A Chinese legend speaks of the Red Thread- an invisible strand connecting those destined to meet. After birth, a soul’s red thread pulls a person into closer proximity to those he or she is meant to share life.
As a stepparent, I have found this legend, which I have shared with my stepchildren (ages 7 and 11), to be invaluable for providing a context in which we could share and love WITHOUT (and this is key) causing issues of parental loyalty to arise.
When I shared this story with my stepchildren, they were having a difficult time finding a place for their feelings for me. We are close, as the children spend 1/2 their time at our home and I am the one who sees them off to school in the morning, helps with homework, etc. So, of course, as with any caring person in their lives, the children had developed a sense of attachment for me.
It’s never simple, though, with children of divorce. I felt they were beginning to sense a loyalty conflict, which is common in this situation. Their mother does not like me and speaks poorly of me- another common situation in divorce. All this does, though, is create confusion for the children- their instinct is to like me, yet they are not told positive things about me from their parent. What do they do?
(As a note to parents to divorce, at the end of the day, it is NOT YOU who must get along with a stepparent- it is the CHILDREN- PLEASE RESPECT your children enough to support the relationships THEY MUST MAINTAIN. A child who is shuttling between homes has no choice but to, at times, try to get along and manage 4 adults- that is a LOT OF WORK- don’t make it any more difficult by undermining the relationships the children work hard to build. )

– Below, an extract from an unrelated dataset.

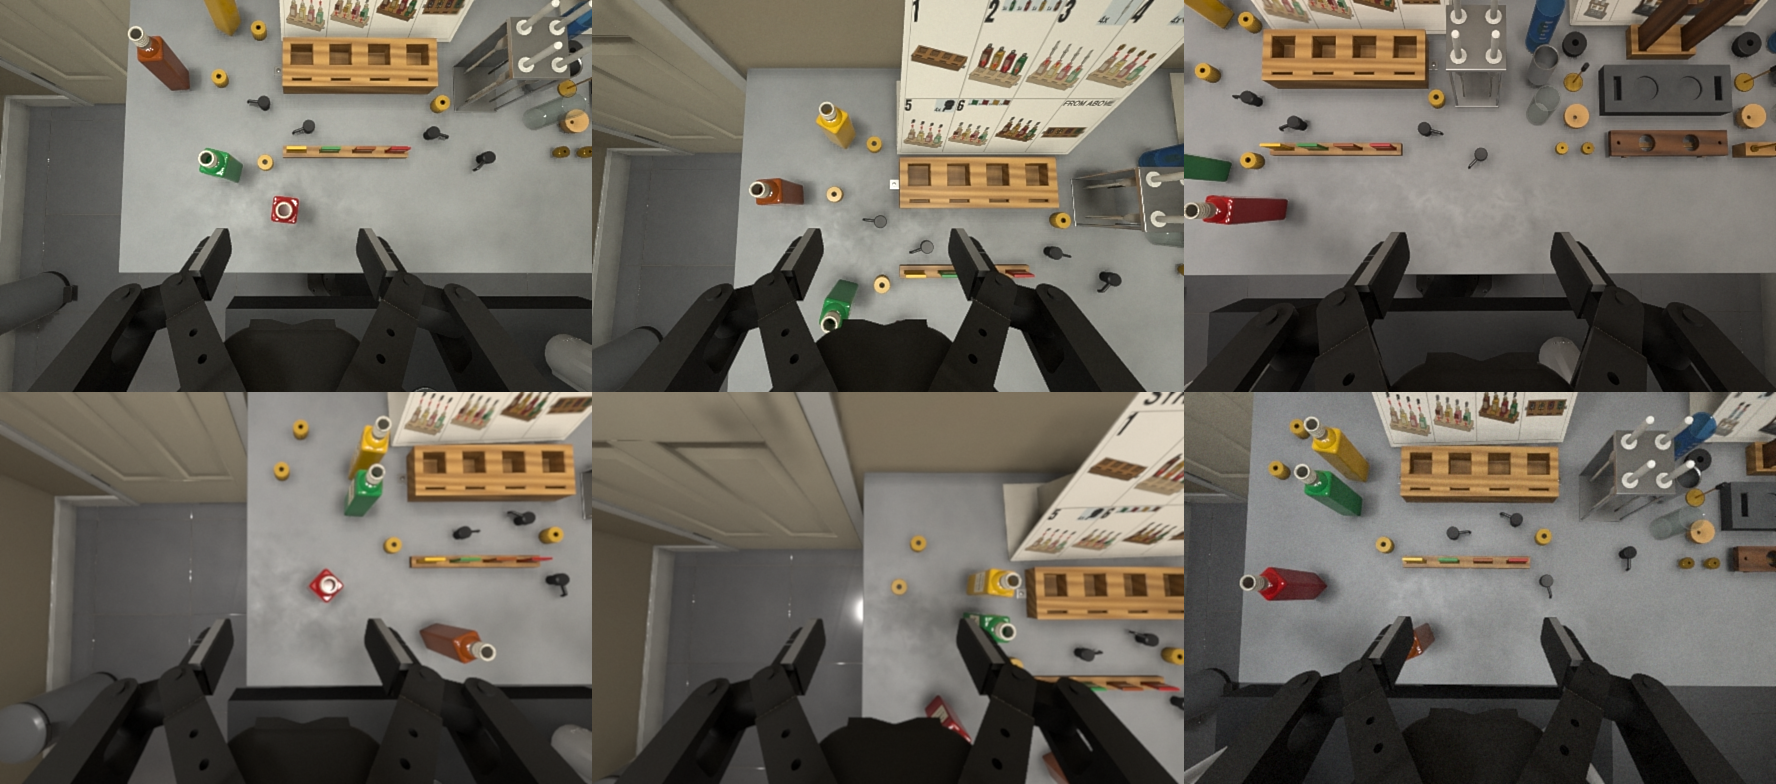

So I passed on the legend of the red thread to my stepchidren, and said they were my Red Thread Childrern. When I told them this, it was late in the afternoon, and I really doubted either were paying attention, so anxious were they to go outside. My stepson ran upstairs to get his shoes and ran back down and asked me, “Do you see it?” I could not determine what he was talking about. And he said, “Don’t you see it- my red thread? I am connected to you.” I thought – maybe the message did get through.